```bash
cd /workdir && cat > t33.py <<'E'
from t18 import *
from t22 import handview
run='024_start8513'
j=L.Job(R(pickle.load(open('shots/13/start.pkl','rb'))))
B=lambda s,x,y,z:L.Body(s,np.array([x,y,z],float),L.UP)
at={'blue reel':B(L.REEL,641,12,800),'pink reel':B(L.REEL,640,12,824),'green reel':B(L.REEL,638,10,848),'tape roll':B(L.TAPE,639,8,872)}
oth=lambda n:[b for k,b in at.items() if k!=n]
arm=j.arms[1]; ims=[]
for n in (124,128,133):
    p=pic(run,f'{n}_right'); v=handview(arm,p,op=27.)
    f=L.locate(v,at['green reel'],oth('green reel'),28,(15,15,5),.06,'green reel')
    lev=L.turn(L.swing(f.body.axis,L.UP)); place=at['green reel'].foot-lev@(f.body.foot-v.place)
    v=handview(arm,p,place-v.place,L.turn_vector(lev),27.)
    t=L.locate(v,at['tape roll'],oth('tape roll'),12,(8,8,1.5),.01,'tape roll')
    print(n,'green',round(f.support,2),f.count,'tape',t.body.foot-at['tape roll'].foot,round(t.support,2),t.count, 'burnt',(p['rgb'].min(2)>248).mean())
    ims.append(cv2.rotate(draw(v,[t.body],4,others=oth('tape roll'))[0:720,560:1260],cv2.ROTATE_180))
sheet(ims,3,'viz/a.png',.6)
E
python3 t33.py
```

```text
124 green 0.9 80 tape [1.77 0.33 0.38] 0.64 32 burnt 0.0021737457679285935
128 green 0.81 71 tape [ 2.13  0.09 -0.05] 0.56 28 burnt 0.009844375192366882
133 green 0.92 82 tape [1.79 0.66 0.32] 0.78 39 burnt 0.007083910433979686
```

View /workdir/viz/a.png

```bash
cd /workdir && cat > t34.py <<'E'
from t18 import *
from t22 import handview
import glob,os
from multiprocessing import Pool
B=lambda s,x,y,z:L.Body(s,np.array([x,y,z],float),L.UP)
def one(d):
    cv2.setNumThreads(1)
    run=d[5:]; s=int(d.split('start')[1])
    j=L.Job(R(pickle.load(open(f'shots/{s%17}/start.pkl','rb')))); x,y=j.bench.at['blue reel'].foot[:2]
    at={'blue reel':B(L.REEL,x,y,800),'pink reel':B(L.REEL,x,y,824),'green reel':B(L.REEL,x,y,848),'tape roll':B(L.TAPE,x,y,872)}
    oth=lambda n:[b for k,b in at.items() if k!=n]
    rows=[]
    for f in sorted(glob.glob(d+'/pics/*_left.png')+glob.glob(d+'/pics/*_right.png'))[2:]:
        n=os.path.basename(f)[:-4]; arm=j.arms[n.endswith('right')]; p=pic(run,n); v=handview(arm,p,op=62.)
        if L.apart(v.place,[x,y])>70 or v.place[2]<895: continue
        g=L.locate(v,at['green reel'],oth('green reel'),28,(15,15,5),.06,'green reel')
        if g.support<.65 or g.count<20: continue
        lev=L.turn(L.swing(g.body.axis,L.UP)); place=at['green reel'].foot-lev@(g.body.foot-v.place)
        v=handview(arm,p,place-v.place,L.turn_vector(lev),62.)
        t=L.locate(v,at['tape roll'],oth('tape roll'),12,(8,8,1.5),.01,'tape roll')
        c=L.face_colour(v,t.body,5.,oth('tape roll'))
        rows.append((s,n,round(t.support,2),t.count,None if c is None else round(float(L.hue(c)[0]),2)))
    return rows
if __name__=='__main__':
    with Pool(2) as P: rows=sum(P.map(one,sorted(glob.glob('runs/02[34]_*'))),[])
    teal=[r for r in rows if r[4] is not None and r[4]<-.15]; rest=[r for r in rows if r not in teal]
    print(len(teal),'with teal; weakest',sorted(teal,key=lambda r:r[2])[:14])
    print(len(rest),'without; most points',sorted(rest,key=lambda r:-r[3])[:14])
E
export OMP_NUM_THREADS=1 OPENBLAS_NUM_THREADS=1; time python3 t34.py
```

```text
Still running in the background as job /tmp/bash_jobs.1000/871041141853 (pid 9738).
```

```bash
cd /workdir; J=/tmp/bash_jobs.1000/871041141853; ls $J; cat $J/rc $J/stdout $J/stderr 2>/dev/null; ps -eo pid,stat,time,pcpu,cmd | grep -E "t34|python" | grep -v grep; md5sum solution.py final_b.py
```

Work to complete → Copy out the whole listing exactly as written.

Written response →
```bash
cd /workdir && cat > t33.py <<'E'
from t18 import *
from t22 import handview
run='024_start8513'
j=L.Job(R(pickle.load(open('shots/13/start.pkl','rb'))))
B=lambda s,x,y,z:L.Body(s,np.array([x,y,z],float),L.UP)
at={'blue reel':B(L.REEL,641,12,800),'pink reel':B(L.REEL,640,12,824),'green reel':B(L.REEL,638,10,848),'tape roll':B(L.TAPE,639,8,872)}
oth=lambda n:[b for k,b in at.items() if k!=n]
arm=j.arms[1]; ims=[]
for n in (124,128,133):
    p=pic(run,f'{n}_right'); v=handview(arm,p,op=27.)
    f=L.locate(v,at['green reel'],oth('green reel'),28,(15,15,5),.06,'green reel')
    lev=L.turn(L.swing(f.body.axis,L.UP)); place=at['green reel'].foot-lev@(f.body.foot-v.place)
    v=handview(arm,p,place-v.place,L.turn_vector(lev),27.)
    t=L.locate(v,at['tape roll'],oth('tape roll'),12,(8,8,1.5),.01,'tape roll')
    print(n,'green',round(f.support,2),f.count,'tape',t.body.foot-at['tape roll'].foot,round(t.support,2),t.count, 'burnt',(p['rgb'].min(2)>248).mean())
    ims.append(cv2.rotate(draw(v,[t.body],4,others=oth('tape roll'))[0:720,560:1260],cv2.ROTATE_180))
sheet(ims,3,'viz/a.png',.6)
E
python3 t33.py
```

```text
124 green 0.9 80 tape [1.77 0.33 0.38] 0.64 32 burnt 0.0021737457679285935
128 green 0.81 71 tape [ 2.13  0.09 -0.05] 0.56 28 burnt 0.009844375192366882
133 green 0.92 82 tape [1.79 0.66 0.32] 0.78 39 burnt 0.007083910433979686
```

View /workdir/viz/a.png

```bash
cd /workdir && cat > t34.py <<'E'
from t18 import *
from t22 import handview
import glob,os
from multiprocessing import Pool
B=lambda s,x,y,z:L.Body(s,np.array([x,y,z],float),L.UP)
def one(d):
    cv2.setNumThreads(1)
    run=d[5:]; s=int(d.split('start')[1])
    j=L.Job(R(pickle.load(open(f'shots/{s%17}/start.pkl','rb')))); x,y=j.bench.at['blue reel'].foot[:2]
    at={'blue reel':B(L.REEL,x,y,800),'pink reel':B(L.REEL,x,y,824),'green reel':B(L.REEL,x,y,848),'tape roll':B(L.TAPE,x,y,872)}
    oth=lambda n:[b for k,b in at.items() if k!=n]
    rows=[]
    for f in sorted(glob.glob(d+'/pics/*_left.png')+glob.glob(d+'/pics/*_right.png'))[2:]:
        n=os.path.basename(f)[:-4]; arm=j.arms[n.endswith('right')]; p=pic(run,n); v=handview(arm,p,op=62.)
        if L.apart(v.place,[x,y])>70 or v.place[2]<895: continue
        g=L.locate(v,at['green reel'],oth('green reel'),28,(15,15,5),.06,'green reel')
        if g.support<.65 or g.count<20: continue
        lev=L.turn(L.swing(g.body.axis,L.UP)); place=at['green reel'].foot-lev@(g.body.foot-v.place)
        v=handview(arm,p,place-v.place,L.turn_vector(lev),62.)
        t=L.locate(v,at['tape roll'],oth('tape roll'),12,(8,8,1.5),.01,'tape roll')
        c=L.face_colour(v,t.body,5.,oth('tape roll'))
        rows.append((s,n,round(t.support,2),t.count,None if c is None else round(float(L.hue(c)[0]),2)))
    return rows
if __name__=='__main__':
    with Pool(2) as P: rows=sum(P.map(one,sorted(glob.glob('runs/02[34]_*'))),[])
    teal=[r for r in rows if r[4] is not None and r[4]<-.15]; rest=[r for r in rows if r not in teal]
    print(len(teal),'with teal; weakest',sorted(teal,key=lambda r:r[2])[:14])
    print(len(rest),'without; most points',sorted(rest,key=lambda r:-r[3])[:14])
E
export OMP_NUM_THREADS=1 OPENBLAS_NUM_THREADS=1; time python3 t34.py
```

```text
Still running in the background as job /tmp/bash_jobs.1000/871041141853 (pid 9738).
```

```bash
cd /workdir; J=/tmp/bash_jobs.1000/871041141853; ls $J; cat $J/rc $J/stdout $J/stderr 2>/dev/null; ps -eo pid,stat,time,pcpu,cmd | grep -E "t34|python" | grep -v grep; md5sum solution.py final_b.py
```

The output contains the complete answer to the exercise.